Ich möchte Premier in Luxemburg bleiben. Der Premierminister über die anstehenden Parlamentswahlen

Luxemburger Wort: Herr Juncker, wann treten Sie als Kommissionspräsident in Brüssel an?

Jean-Claude Juncker: Was für eine Frage ... - Ich möchte mit meiner Partei, der CSV, die anstehenden Wahlen am 13. Juni gewinnen und danach auch Premierminister in Luxemburg bleiben.

Und wie erklären Sie sich die unzähligen Berichte in ausländischen Medien? Dort sieht man Sie quasi als sicheren Prodi-Nachfolger.

Jean-Claude Juncker: Das ist keine Unehre.

Ja, aber solche Berichte können doch nicht völlig aus der Luft gegriffen sein.

Jean-Claude Juncker: Es gibt eine ganze Reihe Regierungschefs in der EU, die mich öffentlich vorgeschlagen haben. Hinzu kommen die Aufforderungen fast aller im Europaparlament vertretenen Fraktionen. Daraus ergibt sich ein Ambiente, das seinen Niederschlag in der Presse findet.
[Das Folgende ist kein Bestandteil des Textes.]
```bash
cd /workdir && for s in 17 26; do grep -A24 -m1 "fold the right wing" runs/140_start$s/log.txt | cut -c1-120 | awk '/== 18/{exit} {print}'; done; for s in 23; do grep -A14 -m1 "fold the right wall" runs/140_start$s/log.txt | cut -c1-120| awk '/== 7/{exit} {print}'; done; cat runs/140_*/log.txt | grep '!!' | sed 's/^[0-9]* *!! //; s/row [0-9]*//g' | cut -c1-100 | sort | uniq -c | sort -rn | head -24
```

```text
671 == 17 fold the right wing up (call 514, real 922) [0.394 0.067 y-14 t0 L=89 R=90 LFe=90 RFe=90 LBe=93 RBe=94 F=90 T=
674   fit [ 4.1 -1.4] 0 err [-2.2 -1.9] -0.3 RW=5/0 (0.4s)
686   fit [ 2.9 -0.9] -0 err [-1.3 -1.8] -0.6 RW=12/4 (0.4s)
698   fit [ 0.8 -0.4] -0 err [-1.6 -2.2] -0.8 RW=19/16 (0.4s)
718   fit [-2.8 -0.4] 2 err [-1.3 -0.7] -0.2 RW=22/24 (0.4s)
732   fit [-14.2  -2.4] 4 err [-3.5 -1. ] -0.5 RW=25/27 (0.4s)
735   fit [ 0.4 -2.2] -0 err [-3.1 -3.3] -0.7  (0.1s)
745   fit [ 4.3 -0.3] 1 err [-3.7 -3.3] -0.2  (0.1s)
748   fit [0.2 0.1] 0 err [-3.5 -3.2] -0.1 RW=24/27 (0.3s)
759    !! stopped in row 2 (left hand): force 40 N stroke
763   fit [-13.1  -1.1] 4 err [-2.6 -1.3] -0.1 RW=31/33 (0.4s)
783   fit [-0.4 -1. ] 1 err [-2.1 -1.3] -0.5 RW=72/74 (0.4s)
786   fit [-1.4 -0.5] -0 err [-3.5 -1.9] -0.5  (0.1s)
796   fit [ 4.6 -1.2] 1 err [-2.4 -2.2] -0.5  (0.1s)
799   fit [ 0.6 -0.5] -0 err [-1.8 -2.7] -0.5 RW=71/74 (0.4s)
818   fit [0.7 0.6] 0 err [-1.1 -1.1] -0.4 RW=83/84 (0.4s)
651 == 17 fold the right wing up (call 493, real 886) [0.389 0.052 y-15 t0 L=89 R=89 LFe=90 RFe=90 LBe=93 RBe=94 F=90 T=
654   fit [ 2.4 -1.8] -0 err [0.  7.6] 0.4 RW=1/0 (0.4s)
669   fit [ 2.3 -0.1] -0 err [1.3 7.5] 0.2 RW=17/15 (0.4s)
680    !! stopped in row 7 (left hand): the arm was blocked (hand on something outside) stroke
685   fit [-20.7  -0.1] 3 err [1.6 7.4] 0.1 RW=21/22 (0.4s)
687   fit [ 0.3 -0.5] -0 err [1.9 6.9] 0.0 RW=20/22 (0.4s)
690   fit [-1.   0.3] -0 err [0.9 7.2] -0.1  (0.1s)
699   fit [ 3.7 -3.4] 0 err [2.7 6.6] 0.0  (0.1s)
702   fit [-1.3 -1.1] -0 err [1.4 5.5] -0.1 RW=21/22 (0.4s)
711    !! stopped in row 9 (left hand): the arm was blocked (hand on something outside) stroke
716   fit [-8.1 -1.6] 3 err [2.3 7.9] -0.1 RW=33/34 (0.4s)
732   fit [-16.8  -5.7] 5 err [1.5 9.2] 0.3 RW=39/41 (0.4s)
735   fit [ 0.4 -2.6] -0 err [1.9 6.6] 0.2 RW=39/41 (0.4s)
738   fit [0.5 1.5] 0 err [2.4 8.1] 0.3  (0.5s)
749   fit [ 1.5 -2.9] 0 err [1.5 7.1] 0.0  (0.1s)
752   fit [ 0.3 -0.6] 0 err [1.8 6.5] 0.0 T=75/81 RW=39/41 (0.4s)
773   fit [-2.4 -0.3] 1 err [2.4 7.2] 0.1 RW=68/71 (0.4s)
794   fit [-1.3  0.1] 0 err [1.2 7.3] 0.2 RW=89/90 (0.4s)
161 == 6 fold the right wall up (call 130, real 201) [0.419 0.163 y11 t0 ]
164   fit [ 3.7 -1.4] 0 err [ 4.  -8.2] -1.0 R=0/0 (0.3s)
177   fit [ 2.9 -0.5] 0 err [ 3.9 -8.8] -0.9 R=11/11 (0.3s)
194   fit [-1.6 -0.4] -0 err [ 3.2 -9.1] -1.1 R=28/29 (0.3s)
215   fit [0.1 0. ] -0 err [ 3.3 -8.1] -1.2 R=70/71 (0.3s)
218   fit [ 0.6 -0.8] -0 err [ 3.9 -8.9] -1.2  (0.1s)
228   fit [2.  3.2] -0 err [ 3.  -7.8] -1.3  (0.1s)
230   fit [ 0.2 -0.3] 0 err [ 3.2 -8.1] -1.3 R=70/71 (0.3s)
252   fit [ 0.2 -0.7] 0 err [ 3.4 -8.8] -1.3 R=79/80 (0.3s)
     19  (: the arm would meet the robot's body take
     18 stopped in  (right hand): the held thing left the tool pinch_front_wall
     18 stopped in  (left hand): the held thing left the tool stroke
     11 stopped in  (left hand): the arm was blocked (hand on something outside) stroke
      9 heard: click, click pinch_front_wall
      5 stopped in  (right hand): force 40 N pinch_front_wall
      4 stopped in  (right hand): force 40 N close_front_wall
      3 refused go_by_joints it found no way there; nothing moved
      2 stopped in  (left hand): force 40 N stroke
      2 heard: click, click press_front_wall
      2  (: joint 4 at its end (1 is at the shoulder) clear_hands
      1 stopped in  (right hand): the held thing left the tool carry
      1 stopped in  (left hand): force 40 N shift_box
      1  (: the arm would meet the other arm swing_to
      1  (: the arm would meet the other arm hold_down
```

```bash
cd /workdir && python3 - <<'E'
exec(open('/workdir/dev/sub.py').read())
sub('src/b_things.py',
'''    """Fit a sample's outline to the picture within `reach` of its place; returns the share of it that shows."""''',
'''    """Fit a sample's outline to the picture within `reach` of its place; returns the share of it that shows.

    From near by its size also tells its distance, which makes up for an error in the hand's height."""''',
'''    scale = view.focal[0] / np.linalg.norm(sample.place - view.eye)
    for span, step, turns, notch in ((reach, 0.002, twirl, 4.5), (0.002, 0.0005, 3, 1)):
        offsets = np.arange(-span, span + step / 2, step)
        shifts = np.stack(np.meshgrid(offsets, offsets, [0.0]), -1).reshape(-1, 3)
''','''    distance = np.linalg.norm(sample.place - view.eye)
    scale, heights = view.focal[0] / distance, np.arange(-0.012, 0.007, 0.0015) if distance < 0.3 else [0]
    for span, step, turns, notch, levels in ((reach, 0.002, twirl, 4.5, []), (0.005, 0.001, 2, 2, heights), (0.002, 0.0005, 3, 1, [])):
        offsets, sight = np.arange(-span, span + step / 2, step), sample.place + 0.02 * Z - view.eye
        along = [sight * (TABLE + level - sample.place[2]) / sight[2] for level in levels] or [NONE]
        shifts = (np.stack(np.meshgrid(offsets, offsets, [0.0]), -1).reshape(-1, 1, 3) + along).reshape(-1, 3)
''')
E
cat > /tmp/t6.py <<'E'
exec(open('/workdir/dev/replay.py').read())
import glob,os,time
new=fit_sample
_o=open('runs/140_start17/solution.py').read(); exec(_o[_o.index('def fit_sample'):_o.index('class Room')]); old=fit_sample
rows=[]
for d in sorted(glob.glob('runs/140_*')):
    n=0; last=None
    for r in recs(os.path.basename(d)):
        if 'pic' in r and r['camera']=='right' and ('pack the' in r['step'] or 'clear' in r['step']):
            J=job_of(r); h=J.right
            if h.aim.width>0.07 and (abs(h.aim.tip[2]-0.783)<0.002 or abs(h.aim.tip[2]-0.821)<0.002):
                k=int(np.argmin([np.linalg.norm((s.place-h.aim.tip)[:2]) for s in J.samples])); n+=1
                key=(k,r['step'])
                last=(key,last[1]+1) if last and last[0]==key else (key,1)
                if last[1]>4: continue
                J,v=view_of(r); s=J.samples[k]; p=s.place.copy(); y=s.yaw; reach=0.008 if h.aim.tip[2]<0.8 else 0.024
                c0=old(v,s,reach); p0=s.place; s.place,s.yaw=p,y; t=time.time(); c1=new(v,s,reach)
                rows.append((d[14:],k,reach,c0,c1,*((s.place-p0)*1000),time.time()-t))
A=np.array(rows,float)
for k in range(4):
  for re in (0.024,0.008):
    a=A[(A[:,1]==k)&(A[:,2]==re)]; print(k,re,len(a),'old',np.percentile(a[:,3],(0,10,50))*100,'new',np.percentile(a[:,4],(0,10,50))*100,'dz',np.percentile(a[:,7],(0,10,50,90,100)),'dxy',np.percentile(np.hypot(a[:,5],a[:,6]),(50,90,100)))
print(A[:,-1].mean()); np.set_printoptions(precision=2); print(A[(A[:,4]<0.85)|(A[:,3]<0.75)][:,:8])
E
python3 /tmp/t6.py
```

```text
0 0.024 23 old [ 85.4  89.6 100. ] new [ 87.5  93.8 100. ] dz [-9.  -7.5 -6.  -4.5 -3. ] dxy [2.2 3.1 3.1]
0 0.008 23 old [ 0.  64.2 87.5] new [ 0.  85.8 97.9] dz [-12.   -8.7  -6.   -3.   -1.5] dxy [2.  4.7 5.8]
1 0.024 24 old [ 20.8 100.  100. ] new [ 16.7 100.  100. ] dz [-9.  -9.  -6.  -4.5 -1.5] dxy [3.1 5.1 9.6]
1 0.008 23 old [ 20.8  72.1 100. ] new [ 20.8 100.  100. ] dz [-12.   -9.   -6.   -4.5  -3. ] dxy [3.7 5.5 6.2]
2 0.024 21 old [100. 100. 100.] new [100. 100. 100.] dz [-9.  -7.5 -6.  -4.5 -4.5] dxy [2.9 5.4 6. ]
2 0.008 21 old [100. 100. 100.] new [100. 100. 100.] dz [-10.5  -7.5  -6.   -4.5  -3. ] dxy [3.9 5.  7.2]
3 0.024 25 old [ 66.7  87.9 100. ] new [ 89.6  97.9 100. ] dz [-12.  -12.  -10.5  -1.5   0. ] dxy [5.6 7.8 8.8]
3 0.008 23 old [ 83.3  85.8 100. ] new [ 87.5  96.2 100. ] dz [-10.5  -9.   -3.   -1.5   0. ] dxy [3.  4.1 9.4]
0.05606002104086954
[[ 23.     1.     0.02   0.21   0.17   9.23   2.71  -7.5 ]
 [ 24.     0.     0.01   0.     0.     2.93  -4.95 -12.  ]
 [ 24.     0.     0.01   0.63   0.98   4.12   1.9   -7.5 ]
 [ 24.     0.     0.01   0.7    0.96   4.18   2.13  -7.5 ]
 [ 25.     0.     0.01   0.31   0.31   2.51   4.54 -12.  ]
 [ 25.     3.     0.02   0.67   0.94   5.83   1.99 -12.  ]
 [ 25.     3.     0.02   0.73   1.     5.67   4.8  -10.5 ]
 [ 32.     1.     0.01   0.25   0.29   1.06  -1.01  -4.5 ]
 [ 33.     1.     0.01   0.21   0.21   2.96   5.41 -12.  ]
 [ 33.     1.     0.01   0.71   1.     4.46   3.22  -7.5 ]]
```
 Was Sie nicht ungern haben.

Jean-Claude Juncker: Über die breite Zustimmung bin ich nicht beleidigt. Übrigens haben auch die Luxemburger dazu keinen Grund. Immerhin geht die Rede davon, dass zum dritten Mal binnen 25 Jahren einer ihrer Landsleute an die Spitze der EU-Kommission gelangen könnte.

Könnte ...

Jean-Claude Juncker: Ich sage es noch einmal klar und deutlich: Ich möchte die Wahlen gewinnen und Premierminister in Luxemburg bleiben. Das ist so und daran ändern auch Ihre Fragen nichts. Das ist unverrückbar. Ich halte mein Wort.

Also wirklich, die ganze Diskussion um meine Person nimmt doch groteske Züge an. So als drehe sich alles um die eine Frage.

Aber wer Sie kennt, weiß, dass Sie klare europäische Ambitionen haben.

Jean-Claude Juncker: Dazu gehört eine erfolgreiche EU-Präsidentschaft Luxemburgs im ersten Semester 2005. Europa steht vor Entscheidungen von kruzialer Importenz. Deshalb ist es wichtig, sich als Premier in die Europapolitik einzubringen.

So nach dem Motto: nationale Innenpolitik ist Europapolitik.

Jean-Claude Juncker: Eben. Sehen Sie, ein europäischer Regierungschef, der nicht an der Europapolitik teilnimmt, auf den in der EU niemand hört, wäre eine glatte Fehlbesetzung. Vollzeitpremier in Luxemburg sein, das heißt automatisch auch großes Interesse fürs Europapolitische haben. Damit die Stimme Luxemburgs auch in der EU gehört wird.

Zum Beispiel, wenn es um die Verfassung geht.

Jean-Claude Juncker: Ja. Wissen Sie, Europa und der Integrationsprozess muss unsere Generation zu einem unumkehrbaren Projekt machen. Wir gehören der Generation an, die noch genau weiß, was kriegerische Auseinandersetzungen zwischen Nachbarländern bedeuten. Europa ist ein Projekt des Friedens. Es besteht das Risiko, dass 2040 und später die Regierungen nicht mehr die Kraft finden, auf den echten Grundwerten aufzubauen. Deshalb müssen die Weichen für das geeinte Europa jetzt gestellt werden. In diesen Prozess muss sich auch Luxemburg einbringen.

Zurück zur Innenpolitik. Man wird den Eindruck nicht los, als würde die vereinte Opposition im Land Sie regelrecht nach Brüssel wegloben.

Jean-Claude Juncker: Die anderen Parteien versuchen, den Eindruck zu vermitteln, als drehe sich die ganze Politik nur um meine Person. Das wird so langsam peinlich.

Wie?

Jean-Claude Juncker: Ja, ich sage - wie jetzt auch im Gespräch mit Ihnen - immer wieder das eine: Ich möchte Premier in Luxemburg bleiben. Und die politischen Gegner tun so, als sei ich ein Lügner. Aber ich lüge nicht.

Aber vielleicht wäre die Opposition - vor allem die Sozialisten - wirklich froh, wenn sie tatsächlich nach Brüssel gingen.

Jean-Claude Juncker: Also, die Luxemburger Sozialisten sind mir zu sehr ans Herz gewachsen, um ihnen - im Falle eines Wechsels nach Brüssel - schwerwiegende Entzugserscheinungen zumuten zu wollen.

Ist das etwa eine Koalitionsaussage?

Jean-Claude Juncker : Nein, das hat etwas mit Nächstenliebe zu tun.

Herr Juncker, vielen Dank für dieses Gespräch.